The deliberation by the Metropolitan Council to increase the price of a single ticket from 1 to 1.50 euros is not in itself a scandalous decision. Especially since the fixed price for a booklet, which remains at 10 euros, does not change and ensures that the cost of transport remains unchanged for users who wish it. There’s nothing particularly serious; one doesn’t become poorer or richer over an additional 50 cents for a transport ticket.
On the other hand, as public transport is about to be managed directly, it is quite normal to consider the balance in management, especially since the structural deficit is covered by general taxation.
Moreover, the 1.50 euro ticket remains, in comparison, cheaper relative to the prices charged in major French and European cities.
There’s the symbolic aspect since the public transport ticket is part of those reference prices such as the price of a baguette or postage stamps.

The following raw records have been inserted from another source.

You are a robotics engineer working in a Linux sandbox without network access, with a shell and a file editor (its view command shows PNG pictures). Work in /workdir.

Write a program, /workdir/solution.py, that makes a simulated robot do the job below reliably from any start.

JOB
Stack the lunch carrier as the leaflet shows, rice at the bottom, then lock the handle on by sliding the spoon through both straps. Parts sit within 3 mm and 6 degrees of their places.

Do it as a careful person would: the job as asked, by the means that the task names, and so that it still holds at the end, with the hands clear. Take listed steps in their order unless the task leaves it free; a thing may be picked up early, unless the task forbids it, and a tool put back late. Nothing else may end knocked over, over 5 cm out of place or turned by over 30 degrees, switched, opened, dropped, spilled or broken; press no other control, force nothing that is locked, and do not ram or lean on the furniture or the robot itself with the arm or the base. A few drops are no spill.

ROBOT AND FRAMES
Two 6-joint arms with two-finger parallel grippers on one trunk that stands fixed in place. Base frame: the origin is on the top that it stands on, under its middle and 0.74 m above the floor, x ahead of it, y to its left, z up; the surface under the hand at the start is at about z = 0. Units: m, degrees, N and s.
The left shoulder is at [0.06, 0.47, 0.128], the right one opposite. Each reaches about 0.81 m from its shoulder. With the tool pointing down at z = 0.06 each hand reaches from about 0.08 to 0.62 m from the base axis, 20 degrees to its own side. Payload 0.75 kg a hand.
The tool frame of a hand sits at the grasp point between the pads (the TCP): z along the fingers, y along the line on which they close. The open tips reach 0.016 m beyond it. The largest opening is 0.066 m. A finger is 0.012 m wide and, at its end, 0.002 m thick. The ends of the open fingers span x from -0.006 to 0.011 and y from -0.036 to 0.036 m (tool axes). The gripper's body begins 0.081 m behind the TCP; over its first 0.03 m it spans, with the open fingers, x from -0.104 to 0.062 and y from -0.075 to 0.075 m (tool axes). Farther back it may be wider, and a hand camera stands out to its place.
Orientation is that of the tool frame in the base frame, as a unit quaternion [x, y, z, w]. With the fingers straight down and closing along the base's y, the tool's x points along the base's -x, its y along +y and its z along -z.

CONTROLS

But, what was the reason Christian Estrosi, first when he was head of the department and later as the mayor of Nice, reduced the different rate scales to 1.30 and then 1 euro, if not to benefit from the symbolic effect of an announcement that made a big splash at the time?
How many times in his speeches and interviews did he claim this famous 1-euro ticket as part of his city and then Metropolitan management policy, like a carnation in his buttonhole? With the state of metropolitan finances, like those of many other communities, turning from green to gray and the future being rather uncertain, the method had to change necessarily. We move then from poetry to prose!
Christian Estrosi has ultimately made the best of a bad situation, shifting from “noblesse oblige” to “necessity compels”…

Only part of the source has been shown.